Federal law demands that children, even the most difficult ones to raise, live in the “least restrictive” setting possible. But some child advocates argue that the Palmetto Coordinated System of Care won’t work. They say it’s unrealistic, that some children just can’t function in a normal family setting.
“It sounds good on paper. It looks good on paper. I helped create it and it still doesn’t meet the needs of my own family member,” said Kelly Troyer, whose adult son lives in a group home in West Ashley.
Troyer participated in a flurry of meetings last year to develop the Palmetto Coordinated System of Care. She now doubts it will succeed. Troyer also had to send her son away from home when she couldn’t control his outbursts. He is diagnosed with autism, a mild intellectual disability and bipolar disorder.
Paula Fendley, executive director of the Palmetto Association for Children and Families, attended some of those meetings, too, and expressed serious doubts about the Palmetto Coordinated System of Care. Fendley’s association represents many group homes in South Carolina.

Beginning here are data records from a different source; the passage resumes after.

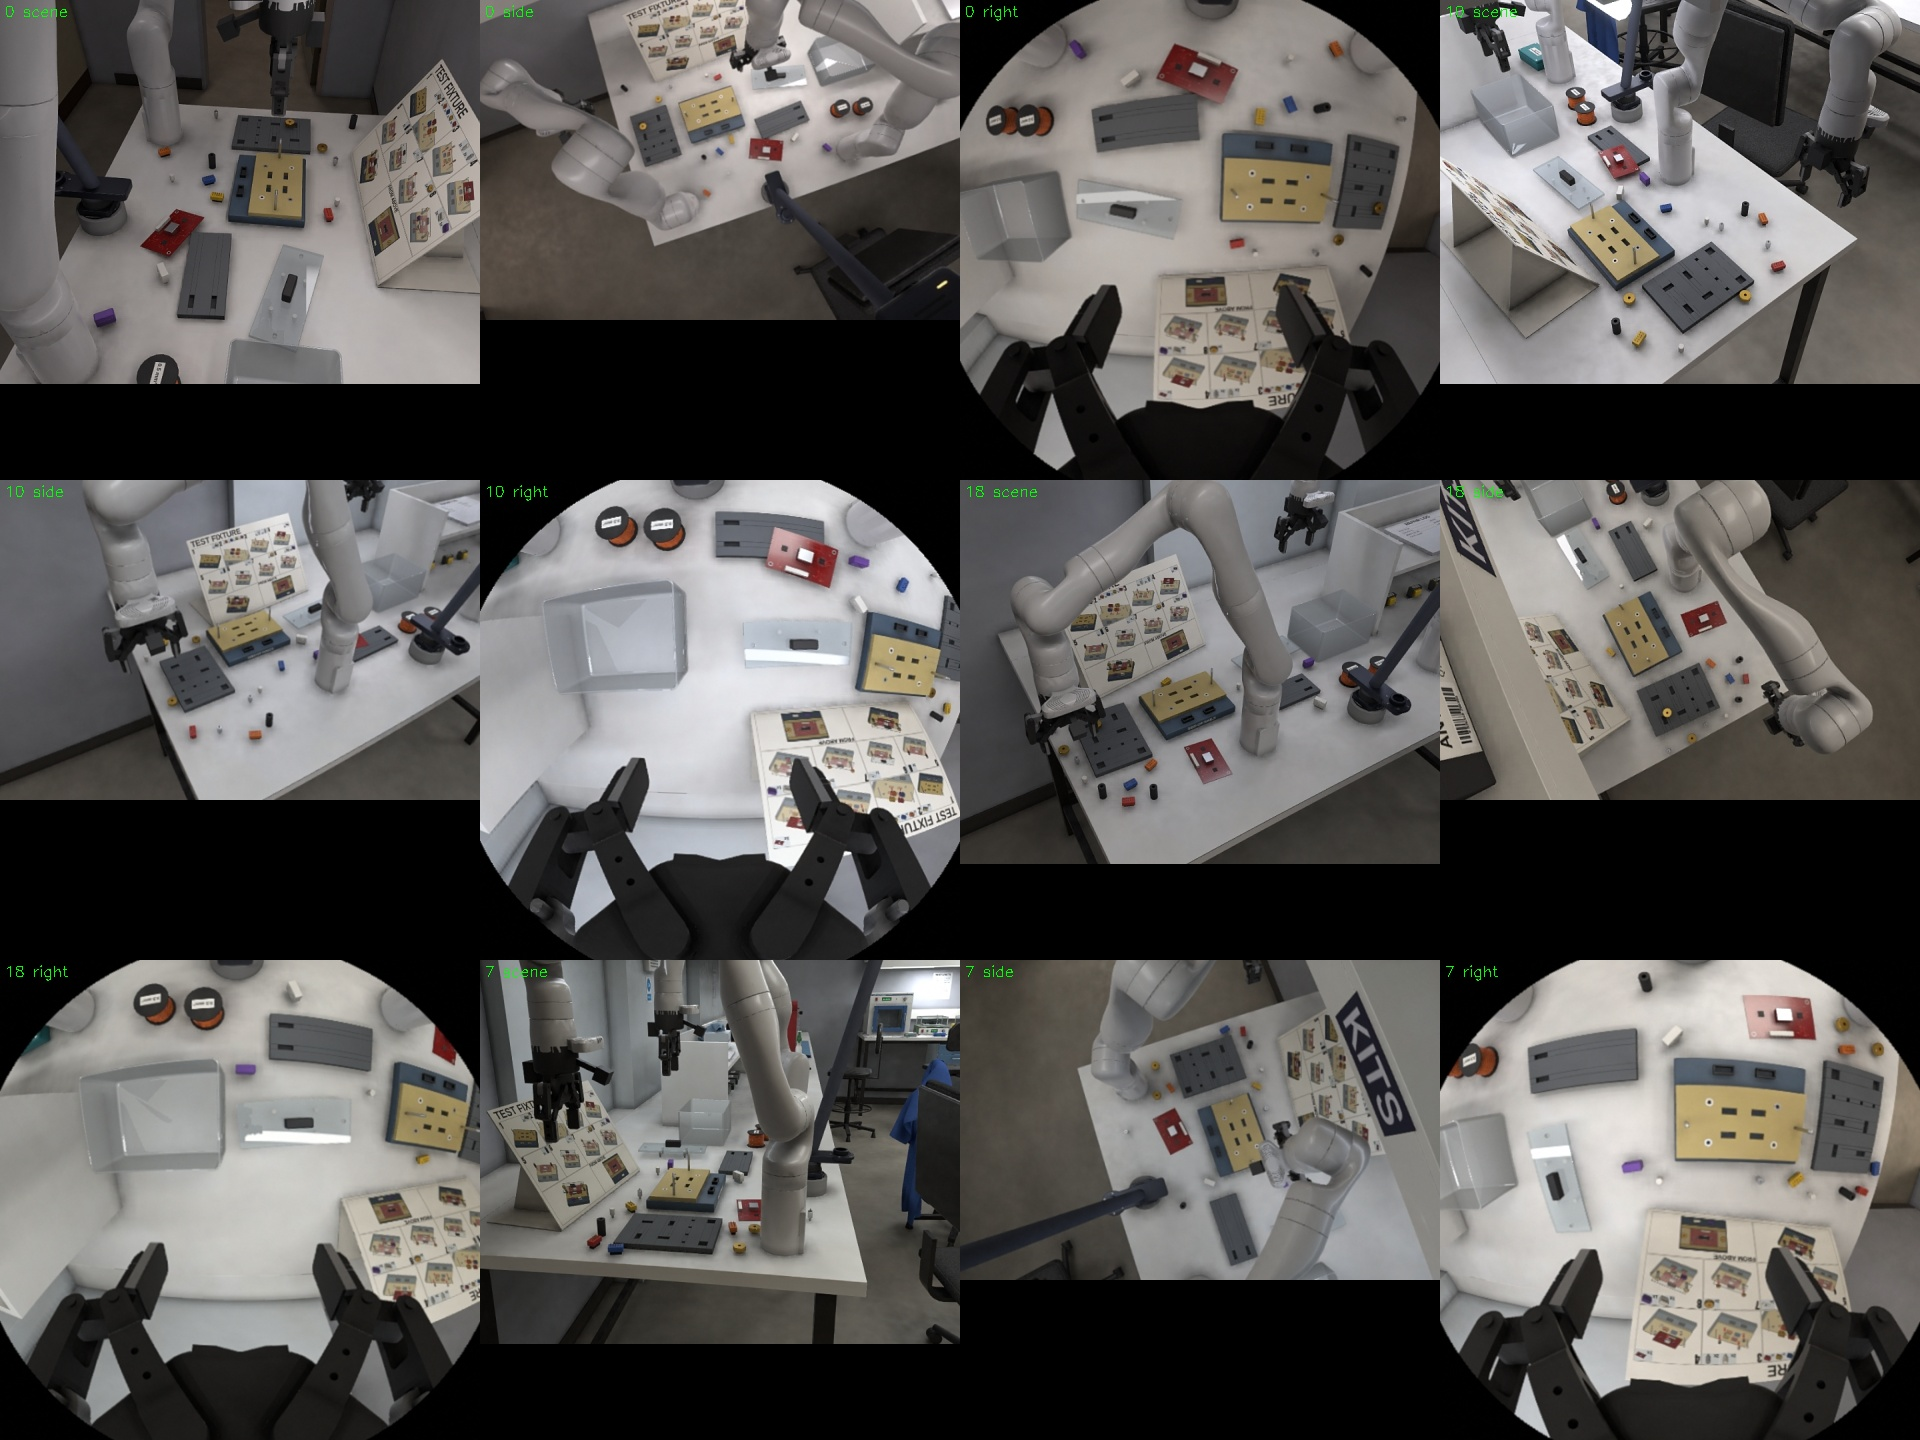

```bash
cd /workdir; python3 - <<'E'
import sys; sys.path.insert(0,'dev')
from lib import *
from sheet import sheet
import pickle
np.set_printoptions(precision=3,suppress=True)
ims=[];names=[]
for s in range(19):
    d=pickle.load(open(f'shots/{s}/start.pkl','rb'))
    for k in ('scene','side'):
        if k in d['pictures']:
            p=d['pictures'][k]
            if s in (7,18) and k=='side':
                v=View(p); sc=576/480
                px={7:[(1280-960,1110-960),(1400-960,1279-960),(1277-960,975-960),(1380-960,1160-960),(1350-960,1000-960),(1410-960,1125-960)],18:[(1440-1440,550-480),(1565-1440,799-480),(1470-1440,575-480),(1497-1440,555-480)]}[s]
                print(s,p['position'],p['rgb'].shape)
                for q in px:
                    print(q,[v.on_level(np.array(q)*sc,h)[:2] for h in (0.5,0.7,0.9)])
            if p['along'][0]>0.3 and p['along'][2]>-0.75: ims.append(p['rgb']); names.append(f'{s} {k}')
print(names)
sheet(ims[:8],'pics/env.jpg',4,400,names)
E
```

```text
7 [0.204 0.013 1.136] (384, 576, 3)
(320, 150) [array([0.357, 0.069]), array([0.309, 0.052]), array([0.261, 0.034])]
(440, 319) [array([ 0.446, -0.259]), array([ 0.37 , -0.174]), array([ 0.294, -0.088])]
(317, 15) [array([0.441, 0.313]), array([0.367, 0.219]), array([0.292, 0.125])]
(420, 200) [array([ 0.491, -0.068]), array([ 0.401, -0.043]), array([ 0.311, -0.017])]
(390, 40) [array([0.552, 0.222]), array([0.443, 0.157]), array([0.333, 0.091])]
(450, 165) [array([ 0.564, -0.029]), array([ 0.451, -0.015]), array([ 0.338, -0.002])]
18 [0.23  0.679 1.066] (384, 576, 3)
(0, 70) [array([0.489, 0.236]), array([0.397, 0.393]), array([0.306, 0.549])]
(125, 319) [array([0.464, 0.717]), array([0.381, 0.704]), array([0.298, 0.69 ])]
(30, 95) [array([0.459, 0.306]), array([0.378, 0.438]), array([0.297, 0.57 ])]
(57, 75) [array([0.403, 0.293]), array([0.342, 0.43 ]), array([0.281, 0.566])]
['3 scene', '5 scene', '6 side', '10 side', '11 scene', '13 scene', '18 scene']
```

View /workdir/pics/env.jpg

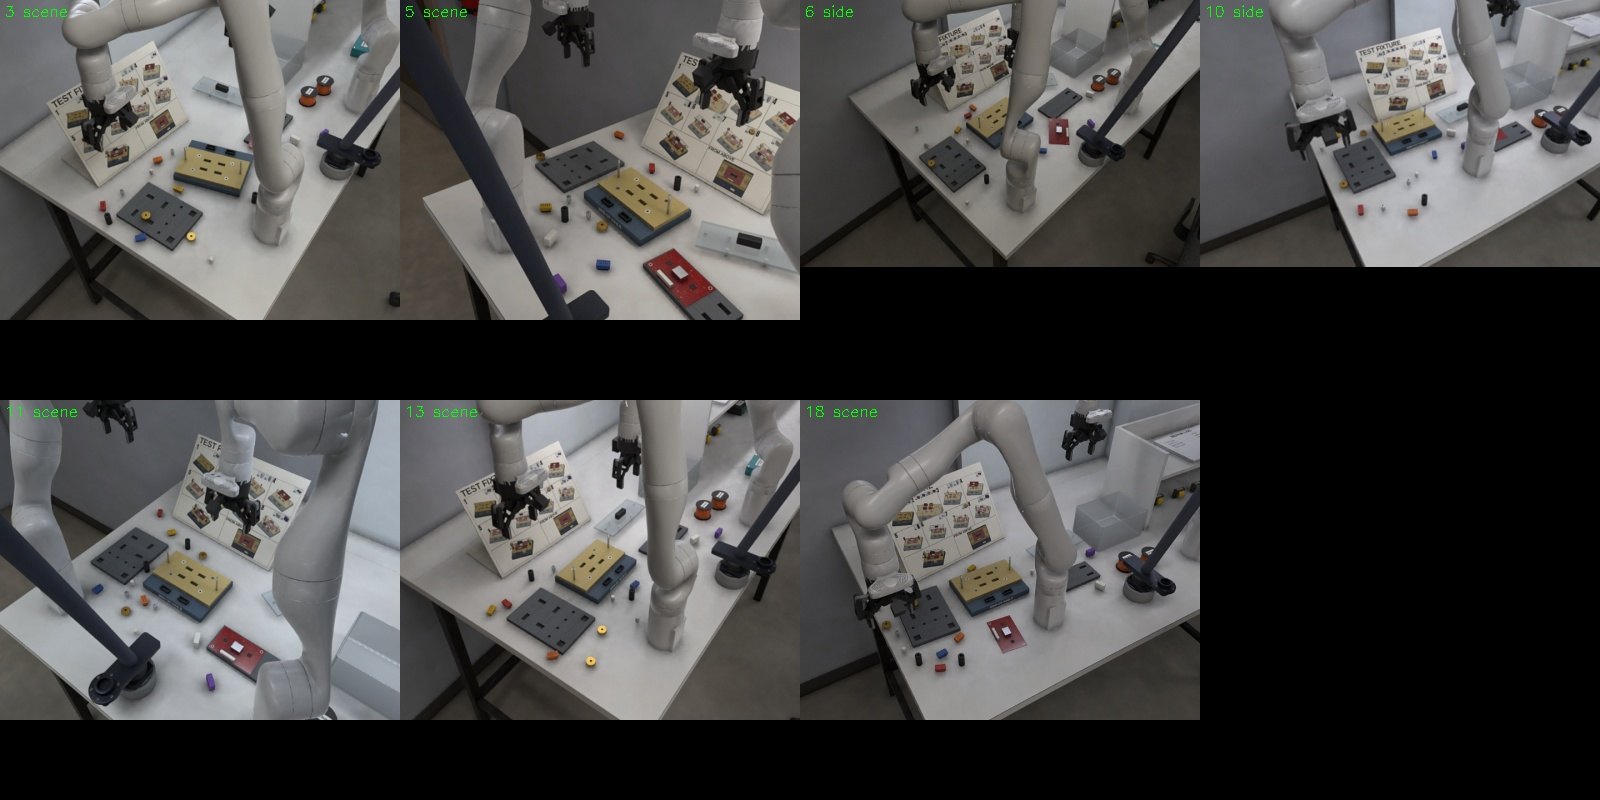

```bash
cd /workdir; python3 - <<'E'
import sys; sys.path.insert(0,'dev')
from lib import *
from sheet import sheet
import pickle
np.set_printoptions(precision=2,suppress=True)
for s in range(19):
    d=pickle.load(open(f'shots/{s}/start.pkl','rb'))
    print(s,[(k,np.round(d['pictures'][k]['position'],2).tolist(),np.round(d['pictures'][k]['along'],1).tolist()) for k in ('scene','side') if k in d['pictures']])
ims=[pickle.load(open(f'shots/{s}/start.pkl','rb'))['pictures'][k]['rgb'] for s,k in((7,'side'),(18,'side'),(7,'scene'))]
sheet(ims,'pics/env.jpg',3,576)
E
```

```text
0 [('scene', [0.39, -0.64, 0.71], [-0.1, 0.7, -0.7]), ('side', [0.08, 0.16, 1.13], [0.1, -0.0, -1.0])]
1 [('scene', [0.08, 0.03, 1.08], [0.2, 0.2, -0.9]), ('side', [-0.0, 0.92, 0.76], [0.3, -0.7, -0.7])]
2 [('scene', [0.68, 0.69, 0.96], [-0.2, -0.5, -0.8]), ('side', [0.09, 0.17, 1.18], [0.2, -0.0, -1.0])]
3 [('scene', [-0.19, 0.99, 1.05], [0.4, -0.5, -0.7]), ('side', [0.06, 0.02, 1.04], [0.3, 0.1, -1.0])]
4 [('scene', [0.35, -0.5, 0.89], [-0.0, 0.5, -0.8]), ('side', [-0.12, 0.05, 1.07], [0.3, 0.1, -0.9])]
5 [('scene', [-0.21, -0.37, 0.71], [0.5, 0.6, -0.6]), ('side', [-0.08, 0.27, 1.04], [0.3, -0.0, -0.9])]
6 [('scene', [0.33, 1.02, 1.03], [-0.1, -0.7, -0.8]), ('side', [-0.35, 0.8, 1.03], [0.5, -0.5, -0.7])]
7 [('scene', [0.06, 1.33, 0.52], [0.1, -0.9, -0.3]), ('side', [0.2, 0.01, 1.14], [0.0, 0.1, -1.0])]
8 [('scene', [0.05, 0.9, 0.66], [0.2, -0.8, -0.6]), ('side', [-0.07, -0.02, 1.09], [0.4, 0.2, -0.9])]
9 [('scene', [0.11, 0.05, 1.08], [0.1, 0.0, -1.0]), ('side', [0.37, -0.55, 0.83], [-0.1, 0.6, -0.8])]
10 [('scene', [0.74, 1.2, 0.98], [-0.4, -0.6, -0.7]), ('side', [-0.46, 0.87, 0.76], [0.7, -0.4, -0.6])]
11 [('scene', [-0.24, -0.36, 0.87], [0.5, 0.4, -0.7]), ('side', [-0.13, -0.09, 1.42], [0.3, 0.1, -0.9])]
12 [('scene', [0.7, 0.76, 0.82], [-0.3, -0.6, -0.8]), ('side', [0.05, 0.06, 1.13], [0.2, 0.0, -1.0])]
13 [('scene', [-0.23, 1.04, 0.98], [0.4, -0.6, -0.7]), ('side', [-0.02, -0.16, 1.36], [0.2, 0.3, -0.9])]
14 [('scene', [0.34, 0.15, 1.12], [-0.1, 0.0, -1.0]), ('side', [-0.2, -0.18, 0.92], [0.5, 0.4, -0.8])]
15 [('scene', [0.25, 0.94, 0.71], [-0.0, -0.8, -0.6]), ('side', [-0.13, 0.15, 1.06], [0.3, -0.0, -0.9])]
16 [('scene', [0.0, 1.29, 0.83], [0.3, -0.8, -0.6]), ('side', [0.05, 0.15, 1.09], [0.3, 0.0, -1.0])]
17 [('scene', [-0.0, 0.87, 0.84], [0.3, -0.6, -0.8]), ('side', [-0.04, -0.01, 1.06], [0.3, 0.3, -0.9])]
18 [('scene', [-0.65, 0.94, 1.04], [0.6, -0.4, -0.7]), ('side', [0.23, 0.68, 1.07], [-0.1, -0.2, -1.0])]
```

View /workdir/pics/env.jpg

“At some point, we have to critically think through whether the ‘least restrictive level of care doctrine’ makes sense for South Carolina,” Fendley said. “We shouldn’t just go to the lowest possible level of care first, and allow children to fail their way up to the higher levels of care. That makes no sense.”
The state wants to reduce the amount of money it spends on costly residential treatment facilities, Fendley said, but some children with severe behavioral health problems will always be safer in group homes that offer intense, on-site services. The Palmetto Coordinated System of Care doesn’t acknowledge this reality, she said.
“To me, it’s just a cost avoidance model, really,” she said. “It’s not about ‘What does this child and family need?’
Children prone to starting fires, those who have been sexually abused or have threatened to hurt themselves can’t be treated in the community, some experts say. They’re too dangerous.
Trevitz, for example, and her husband couldn’t deal with Jake on their own. Now he lives at Palmetto Summerville Behavioral Health, a residential treatment facility that offers around-the-clock services for children and adolescents with severe emotional needs.
“We had tried everything else. We knew with Jake that this was beyond our ability to handle in the house,” Trevitz said. “I’m exhausted. I’m tired.”
Other states have tried to implement similar “coordinated systems of care” with varying success. The Palmetto Coordinated System of Care is based on a Louisiana model that’s already saddled with problems, said Sara Godchaux, a New Orleans attorney for the Southern Poverty Law Center.
“I think that really it hasn’t lived up to what it’s supposed to be on paper, for a multitude of reasons,” she said.
There aren’t enough relief workers, crisis stabilization experts and other health care providers in Louisiana who offer this kind of in-home treatment, Godchaux explained. And the state doesn’t pay them enough to participate.
“The kids are enrolled in this program but there are no services,” she said.
The Southern Poverty Law Center sent the federal government a letter last year outlining its concerns with the Louisiana model.
South Carolina might face some of the same problems, Goodlett said. The state is trying to roll out the Palmetto Coordinated System of Care slowly and thoughtfully, but Goodlett doesn’t know how many children will qualify to participate or when their families can start signing up for services. That likely won’t happen this year.
“I think it’s going to take longer than that,” she said. “I’m frustrated. I’m a very impatient person by nature, and I wanted it yesterday.”